While China has not banned the ownership of cryptocurrency, stronger enforcement could also damp interest among individual speculators by increasing the risk, or perceived risk, of individual punishment. Possible punitive measures include more than losing a bank account: Though it’s not spelled out in the current round of statements, it seems likely an individual involved in a flagged transaction could also be permanently downgraded in China’s (also nebulous) “social credit” system, a blacklist that can restrict access to everything from airline flights to high-speed internet, apparently with little in the way of due process.

Even talking about cryptocurrency seems suddenly less acceptable to Chinese authorities. Multiple reports say accounts focused on the subject have been banned from social media platforms including Weibo. One Chinese crypto commentator referred to the social-media crackdown as “judgment day” for crypto thought leaders in China. That seems likely to further damp interest in crypto speculation, since social media is so key to generating interest in new projects.

This could mean real, long-term downward pressure on crypto prices. According to a 2020 Chainalysis report, more than 30% of global crypto trading takes place in East Asia, a share that is dominated by China. Losing a double-digit percentage of global volume would be particularly bad for the smallest projects.

Some might even see a deterrent to individual crypto trading in recent high-level actions against business figures. Less than a year ago, Alibaba founder Jack Ma was preparing for the initial public offering of Ant Group, a payments spin-off of the e-commerce platform. Authorities dramatically kiboshed that deal, allegedly in response to Ma’s defiant statements towards financial regulators. Ma, until last year the most famous technology entrepreneur in China, is now basically invisible, reportedly spending his time painting and doing charity work. Life comes at you fast, especially in an authoritarian society.

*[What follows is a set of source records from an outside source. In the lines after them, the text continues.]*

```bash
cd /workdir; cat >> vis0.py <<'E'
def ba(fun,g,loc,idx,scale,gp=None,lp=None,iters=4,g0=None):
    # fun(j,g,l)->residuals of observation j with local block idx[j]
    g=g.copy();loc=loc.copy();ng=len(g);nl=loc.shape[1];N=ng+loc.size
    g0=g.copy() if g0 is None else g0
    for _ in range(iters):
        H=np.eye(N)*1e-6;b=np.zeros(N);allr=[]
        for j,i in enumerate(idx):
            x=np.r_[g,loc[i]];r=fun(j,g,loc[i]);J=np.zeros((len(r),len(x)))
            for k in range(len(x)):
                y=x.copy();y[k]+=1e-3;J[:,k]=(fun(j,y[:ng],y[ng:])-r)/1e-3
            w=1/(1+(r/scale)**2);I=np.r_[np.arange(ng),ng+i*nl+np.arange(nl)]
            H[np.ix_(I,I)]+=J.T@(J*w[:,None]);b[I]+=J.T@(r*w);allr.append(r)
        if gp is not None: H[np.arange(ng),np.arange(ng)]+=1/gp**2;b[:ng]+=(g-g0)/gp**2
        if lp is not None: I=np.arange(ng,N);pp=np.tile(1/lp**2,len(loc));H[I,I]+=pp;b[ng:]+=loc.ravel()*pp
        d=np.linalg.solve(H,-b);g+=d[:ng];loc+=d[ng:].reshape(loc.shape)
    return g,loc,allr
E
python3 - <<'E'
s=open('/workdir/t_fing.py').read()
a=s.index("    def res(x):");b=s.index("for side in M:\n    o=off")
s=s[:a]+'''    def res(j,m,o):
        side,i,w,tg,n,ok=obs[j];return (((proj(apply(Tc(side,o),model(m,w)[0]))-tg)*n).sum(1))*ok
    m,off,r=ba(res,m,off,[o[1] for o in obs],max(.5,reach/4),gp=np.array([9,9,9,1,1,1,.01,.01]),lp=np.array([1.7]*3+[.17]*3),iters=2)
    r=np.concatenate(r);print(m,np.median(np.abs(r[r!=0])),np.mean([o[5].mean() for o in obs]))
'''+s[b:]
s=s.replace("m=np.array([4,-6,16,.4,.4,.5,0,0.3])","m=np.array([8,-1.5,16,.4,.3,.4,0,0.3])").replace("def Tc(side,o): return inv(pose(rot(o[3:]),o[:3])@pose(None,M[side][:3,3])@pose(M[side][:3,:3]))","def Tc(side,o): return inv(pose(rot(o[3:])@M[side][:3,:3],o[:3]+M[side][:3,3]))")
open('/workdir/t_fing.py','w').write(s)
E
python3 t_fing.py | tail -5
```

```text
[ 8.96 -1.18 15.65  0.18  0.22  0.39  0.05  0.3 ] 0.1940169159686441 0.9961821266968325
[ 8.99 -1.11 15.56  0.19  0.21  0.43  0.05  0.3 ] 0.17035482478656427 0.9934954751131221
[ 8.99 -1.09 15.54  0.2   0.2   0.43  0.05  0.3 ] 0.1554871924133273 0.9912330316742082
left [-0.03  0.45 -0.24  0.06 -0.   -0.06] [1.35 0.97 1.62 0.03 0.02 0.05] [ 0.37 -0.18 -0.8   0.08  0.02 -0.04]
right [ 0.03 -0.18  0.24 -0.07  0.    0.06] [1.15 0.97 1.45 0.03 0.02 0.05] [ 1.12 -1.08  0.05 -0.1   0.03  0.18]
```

Such dramatic actions take on an outsized role in a system like China’s, where there can be big gaps between the law on paper and the law in practice. Historian Michel Foucault argued that the rise of dramatic and cruel public punishments like quartering in early modern Europe were meant to not just inflict pain on offenders but instill fear in observers, warning them against making the same mistake.

While there may still be space for cryptocurrency in China, it seems the CCP authorities have finally concluded they have little to gain from nurturing anti-authoritarian technology. On the whole, their loss could be the world’s gain but there are still likely turbulent waters ahead.